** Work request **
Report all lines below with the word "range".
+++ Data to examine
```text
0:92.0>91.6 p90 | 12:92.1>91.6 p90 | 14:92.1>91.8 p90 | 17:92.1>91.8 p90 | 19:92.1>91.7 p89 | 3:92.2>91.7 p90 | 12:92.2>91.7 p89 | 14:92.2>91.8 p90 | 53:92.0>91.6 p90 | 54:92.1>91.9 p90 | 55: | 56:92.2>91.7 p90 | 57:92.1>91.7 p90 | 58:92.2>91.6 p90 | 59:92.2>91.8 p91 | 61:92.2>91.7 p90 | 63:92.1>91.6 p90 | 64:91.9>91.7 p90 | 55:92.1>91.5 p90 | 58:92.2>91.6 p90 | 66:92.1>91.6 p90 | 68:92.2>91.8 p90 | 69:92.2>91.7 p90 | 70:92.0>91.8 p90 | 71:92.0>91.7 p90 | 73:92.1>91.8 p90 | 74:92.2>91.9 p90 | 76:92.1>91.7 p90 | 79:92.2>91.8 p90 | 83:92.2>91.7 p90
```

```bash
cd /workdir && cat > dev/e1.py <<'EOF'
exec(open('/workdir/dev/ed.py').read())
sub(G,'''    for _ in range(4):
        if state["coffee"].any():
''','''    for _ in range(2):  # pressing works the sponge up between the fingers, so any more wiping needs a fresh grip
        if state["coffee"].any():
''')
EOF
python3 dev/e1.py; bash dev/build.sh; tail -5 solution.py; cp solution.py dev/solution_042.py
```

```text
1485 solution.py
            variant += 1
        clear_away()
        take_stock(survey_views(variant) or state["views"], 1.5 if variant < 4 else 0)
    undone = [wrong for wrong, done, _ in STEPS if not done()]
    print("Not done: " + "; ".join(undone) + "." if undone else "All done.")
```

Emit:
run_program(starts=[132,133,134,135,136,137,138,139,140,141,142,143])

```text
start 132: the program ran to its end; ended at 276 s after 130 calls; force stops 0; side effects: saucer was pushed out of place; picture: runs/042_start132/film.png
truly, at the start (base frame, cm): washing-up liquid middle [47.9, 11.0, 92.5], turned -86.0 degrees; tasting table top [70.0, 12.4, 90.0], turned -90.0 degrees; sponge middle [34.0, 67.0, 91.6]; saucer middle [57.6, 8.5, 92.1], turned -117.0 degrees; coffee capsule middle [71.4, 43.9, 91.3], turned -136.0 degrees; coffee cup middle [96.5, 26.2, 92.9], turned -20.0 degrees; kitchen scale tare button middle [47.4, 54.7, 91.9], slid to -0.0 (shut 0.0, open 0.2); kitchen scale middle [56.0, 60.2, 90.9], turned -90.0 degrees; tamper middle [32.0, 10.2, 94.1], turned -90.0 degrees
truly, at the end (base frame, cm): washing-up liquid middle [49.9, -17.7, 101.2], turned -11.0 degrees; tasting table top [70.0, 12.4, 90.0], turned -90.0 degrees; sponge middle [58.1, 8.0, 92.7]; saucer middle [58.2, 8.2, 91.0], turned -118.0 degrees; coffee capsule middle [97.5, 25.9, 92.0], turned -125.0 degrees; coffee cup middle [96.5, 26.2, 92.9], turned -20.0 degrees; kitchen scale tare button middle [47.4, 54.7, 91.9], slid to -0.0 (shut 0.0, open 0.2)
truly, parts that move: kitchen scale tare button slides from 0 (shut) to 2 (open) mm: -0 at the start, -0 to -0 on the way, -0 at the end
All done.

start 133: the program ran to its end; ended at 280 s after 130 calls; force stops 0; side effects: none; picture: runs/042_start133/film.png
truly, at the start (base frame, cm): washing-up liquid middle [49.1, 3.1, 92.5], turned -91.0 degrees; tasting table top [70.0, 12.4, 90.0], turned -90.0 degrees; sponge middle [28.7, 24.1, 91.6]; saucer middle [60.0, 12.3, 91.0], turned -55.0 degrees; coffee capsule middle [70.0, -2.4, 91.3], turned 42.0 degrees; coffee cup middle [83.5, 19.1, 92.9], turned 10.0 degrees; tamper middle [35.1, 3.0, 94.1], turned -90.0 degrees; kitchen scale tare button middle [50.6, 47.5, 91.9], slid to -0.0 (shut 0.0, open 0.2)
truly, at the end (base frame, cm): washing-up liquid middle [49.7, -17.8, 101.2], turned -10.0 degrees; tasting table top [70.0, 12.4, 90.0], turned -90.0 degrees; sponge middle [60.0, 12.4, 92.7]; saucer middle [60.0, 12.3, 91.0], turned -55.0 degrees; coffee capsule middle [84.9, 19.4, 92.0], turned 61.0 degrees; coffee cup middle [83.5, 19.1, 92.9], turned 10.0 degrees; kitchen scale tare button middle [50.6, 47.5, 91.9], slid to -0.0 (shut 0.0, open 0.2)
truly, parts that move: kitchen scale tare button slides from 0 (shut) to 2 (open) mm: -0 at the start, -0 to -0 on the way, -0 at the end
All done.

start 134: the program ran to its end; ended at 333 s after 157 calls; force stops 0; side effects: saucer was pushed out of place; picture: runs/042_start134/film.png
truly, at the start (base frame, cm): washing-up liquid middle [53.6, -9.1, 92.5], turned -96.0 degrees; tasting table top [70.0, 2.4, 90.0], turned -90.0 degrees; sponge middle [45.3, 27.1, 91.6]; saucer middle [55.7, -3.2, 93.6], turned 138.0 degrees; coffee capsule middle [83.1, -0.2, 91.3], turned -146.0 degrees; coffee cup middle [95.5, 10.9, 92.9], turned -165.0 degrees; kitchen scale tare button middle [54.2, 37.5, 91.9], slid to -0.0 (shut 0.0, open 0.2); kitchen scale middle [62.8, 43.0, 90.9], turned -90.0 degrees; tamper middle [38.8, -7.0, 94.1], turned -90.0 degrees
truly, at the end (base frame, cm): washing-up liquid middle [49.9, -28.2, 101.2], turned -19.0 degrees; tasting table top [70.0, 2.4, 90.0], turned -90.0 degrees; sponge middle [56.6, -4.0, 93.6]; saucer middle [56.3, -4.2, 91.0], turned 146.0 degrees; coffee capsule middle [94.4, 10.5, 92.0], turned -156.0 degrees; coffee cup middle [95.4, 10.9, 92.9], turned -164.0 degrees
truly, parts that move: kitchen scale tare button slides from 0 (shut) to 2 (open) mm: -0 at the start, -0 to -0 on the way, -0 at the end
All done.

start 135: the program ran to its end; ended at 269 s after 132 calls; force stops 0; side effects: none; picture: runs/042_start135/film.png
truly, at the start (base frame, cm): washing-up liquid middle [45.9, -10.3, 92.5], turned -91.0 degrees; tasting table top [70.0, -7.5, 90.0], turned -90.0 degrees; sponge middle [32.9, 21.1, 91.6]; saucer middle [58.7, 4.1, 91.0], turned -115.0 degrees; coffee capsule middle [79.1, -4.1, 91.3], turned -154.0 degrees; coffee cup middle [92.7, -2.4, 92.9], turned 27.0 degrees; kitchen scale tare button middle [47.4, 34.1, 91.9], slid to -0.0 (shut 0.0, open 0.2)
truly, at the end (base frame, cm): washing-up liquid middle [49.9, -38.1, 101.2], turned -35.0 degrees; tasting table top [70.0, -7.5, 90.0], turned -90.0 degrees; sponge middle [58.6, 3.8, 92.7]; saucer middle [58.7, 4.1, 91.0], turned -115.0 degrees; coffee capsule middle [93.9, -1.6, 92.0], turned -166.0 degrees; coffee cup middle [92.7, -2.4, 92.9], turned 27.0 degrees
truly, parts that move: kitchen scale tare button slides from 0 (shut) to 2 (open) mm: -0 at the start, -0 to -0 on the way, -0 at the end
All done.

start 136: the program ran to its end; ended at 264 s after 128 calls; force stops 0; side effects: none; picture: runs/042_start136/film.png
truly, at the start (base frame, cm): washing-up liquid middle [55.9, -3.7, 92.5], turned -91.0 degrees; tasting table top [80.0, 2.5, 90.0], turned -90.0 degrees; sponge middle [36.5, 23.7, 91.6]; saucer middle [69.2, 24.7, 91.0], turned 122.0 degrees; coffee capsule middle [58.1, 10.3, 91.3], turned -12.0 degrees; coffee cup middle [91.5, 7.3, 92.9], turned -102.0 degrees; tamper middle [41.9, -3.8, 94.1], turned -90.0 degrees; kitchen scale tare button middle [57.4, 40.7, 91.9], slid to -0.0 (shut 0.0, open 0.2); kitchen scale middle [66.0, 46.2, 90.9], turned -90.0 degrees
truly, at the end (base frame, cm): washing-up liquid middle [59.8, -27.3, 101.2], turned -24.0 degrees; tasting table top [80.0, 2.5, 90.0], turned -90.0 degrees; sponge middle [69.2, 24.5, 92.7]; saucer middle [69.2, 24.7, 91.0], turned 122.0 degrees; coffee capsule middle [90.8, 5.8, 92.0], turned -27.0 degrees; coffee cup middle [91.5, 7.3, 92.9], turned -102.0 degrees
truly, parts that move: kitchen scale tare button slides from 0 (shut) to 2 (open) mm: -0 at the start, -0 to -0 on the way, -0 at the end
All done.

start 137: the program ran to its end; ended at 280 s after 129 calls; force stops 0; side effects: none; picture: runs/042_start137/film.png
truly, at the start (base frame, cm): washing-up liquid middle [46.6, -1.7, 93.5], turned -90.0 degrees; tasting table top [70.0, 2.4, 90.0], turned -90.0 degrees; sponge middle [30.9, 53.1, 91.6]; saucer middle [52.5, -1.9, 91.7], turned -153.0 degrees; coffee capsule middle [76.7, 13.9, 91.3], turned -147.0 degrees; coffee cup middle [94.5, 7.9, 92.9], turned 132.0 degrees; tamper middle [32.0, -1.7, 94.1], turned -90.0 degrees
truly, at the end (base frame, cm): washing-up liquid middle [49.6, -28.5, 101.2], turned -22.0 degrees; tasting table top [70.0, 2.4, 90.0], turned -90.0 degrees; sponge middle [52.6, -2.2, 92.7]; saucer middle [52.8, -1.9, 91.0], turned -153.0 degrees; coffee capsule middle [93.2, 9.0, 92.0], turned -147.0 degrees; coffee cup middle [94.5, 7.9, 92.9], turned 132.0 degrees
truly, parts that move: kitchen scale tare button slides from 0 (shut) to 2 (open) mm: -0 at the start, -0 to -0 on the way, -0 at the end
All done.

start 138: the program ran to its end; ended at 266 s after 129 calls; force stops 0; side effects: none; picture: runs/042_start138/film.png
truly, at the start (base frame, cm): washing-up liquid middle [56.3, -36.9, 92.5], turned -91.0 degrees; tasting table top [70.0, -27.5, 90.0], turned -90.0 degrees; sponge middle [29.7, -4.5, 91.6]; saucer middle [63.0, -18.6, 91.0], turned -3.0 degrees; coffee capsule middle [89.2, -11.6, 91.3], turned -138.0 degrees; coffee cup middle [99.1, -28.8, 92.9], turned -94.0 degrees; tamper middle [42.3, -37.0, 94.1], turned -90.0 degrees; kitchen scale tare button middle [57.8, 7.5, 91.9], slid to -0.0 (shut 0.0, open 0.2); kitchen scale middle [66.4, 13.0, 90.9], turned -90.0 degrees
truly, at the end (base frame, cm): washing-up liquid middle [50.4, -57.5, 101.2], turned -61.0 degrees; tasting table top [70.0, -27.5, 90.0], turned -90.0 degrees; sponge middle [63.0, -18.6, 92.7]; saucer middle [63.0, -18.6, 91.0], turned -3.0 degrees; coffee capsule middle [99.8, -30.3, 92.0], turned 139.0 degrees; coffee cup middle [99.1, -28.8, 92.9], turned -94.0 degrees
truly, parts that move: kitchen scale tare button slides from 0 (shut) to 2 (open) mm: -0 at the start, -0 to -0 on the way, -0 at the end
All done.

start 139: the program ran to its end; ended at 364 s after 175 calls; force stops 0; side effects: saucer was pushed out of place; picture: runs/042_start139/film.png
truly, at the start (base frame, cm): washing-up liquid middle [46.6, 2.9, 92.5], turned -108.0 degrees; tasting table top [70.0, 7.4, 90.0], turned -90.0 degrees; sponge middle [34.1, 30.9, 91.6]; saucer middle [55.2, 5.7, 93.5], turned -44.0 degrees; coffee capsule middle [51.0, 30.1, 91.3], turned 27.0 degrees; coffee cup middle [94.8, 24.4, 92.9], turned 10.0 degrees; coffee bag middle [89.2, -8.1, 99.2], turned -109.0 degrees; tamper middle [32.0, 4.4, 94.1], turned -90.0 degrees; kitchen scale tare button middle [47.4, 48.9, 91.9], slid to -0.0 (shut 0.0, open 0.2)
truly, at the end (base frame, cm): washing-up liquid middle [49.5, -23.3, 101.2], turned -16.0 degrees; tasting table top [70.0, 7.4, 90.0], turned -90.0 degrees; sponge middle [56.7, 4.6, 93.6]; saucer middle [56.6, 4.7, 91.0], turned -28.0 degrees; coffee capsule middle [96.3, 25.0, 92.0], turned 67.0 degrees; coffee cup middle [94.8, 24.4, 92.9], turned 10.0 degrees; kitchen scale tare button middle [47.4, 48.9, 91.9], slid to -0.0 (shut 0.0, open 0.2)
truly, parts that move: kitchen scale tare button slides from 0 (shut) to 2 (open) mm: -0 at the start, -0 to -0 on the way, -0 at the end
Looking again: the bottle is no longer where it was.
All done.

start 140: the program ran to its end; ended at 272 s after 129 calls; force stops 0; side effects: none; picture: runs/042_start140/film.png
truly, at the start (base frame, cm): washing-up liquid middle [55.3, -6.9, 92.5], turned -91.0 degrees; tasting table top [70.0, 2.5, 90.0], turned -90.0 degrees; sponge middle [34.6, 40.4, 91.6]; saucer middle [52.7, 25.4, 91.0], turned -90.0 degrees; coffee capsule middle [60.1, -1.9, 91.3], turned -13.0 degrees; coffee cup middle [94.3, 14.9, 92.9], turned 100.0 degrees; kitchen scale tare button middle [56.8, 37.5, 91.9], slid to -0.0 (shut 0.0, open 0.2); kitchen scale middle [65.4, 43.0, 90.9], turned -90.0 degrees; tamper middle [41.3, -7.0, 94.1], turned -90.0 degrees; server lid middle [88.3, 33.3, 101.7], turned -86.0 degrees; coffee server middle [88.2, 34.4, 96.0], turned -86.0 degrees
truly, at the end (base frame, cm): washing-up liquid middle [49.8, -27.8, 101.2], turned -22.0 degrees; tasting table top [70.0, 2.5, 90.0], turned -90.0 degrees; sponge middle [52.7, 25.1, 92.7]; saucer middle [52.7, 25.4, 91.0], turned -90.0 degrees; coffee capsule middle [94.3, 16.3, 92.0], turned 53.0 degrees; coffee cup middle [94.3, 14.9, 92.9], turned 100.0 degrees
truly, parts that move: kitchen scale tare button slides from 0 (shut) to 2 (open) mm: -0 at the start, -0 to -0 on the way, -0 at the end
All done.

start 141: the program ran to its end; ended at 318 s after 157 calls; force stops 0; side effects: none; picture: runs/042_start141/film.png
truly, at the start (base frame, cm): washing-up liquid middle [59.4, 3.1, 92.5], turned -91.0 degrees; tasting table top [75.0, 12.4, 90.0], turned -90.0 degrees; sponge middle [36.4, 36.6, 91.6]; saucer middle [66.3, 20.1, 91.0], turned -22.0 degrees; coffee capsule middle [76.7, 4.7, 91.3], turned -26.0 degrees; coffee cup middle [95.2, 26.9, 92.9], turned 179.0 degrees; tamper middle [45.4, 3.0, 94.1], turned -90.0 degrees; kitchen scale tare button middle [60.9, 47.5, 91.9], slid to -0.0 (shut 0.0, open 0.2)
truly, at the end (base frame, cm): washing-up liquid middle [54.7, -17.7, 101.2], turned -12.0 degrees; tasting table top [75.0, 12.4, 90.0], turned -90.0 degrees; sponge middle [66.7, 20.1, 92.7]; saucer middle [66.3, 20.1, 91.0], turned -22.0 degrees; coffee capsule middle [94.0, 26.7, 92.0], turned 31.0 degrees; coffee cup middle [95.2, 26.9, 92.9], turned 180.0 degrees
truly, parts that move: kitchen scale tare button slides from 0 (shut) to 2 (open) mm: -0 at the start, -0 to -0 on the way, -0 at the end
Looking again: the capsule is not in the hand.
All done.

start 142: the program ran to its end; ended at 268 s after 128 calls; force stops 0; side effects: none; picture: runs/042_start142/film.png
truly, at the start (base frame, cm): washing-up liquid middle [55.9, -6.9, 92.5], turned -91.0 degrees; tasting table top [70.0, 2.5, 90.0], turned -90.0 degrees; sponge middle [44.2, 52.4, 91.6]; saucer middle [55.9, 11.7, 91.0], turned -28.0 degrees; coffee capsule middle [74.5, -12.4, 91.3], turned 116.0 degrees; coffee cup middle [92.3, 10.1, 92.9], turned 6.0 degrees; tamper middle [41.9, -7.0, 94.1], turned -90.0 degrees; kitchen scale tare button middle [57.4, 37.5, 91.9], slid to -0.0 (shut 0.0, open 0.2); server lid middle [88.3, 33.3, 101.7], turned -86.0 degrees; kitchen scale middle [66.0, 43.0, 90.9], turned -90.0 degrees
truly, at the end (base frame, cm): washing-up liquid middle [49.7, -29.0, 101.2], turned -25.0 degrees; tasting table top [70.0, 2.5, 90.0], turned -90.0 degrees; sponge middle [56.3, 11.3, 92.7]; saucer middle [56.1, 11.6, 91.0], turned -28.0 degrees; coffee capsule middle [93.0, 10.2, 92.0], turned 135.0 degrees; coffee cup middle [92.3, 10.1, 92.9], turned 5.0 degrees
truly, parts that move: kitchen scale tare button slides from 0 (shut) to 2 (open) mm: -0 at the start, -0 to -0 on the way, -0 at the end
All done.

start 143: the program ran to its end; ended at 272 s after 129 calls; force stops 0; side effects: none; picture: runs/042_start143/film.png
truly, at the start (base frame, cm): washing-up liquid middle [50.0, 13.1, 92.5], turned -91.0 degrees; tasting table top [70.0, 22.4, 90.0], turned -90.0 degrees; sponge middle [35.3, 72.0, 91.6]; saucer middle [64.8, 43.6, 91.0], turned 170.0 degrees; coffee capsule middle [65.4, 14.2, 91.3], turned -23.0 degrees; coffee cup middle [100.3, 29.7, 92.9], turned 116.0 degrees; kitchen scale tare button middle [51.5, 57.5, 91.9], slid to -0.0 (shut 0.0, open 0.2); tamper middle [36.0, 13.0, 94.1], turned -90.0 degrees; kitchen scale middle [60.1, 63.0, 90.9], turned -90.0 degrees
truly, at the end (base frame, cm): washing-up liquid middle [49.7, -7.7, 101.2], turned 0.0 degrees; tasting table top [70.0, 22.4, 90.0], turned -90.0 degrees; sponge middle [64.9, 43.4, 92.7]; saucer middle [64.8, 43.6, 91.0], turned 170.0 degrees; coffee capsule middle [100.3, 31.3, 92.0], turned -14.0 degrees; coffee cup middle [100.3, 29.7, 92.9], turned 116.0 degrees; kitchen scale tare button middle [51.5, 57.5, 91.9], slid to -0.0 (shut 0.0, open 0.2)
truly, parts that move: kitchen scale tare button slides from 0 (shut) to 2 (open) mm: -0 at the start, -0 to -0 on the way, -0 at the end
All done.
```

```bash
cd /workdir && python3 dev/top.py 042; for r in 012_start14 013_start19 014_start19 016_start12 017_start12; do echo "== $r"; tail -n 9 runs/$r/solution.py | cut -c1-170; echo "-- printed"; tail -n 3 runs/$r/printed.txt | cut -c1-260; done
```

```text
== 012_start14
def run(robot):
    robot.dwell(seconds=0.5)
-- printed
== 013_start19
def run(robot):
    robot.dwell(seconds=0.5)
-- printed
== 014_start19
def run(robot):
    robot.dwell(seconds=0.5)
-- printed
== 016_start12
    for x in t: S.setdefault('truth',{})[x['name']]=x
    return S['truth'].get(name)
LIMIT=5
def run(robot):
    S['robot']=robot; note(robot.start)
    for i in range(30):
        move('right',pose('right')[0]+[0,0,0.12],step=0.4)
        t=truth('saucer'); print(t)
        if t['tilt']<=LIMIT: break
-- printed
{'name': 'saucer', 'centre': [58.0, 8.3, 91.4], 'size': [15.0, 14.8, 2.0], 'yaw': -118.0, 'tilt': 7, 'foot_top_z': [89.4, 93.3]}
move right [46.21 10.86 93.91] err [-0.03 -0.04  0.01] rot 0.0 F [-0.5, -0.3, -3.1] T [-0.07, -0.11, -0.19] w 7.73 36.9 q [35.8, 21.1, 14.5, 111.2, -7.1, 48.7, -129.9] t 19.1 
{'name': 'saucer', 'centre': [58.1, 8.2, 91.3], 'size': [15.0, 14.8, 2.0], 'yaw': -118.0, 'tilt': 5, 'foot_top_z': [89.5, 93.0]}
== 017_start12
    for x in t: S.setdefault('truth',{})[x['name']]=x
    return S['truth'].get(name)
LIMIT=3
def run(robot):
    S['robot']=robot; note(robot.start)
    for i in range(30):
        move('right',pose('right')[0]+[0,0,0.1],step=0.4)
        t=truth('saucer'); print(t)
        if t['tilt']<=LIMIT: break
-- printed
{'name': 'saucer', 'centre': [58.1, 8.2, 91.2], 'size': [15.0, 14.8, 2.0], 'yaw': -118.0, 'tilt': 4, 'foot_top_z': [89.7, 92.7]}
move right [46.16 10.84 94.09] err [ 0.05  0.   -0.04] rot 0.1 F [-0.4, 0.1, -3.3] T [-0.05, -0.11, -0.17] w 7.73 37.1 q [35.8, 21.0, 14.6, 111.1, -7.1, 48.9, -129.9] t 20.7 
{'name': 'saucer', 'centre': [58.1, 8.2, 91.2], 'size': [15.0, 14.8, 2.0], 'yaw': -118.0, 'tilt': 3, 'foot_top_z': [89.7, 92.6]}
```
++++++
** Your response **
sub(G,'''    for _ in range(4):
''','''    for _ in range(2):  # pressing works the sponge up between the fingers, so any more wiping needs a fresh grip
    for i in range(30):
    for i in range(30):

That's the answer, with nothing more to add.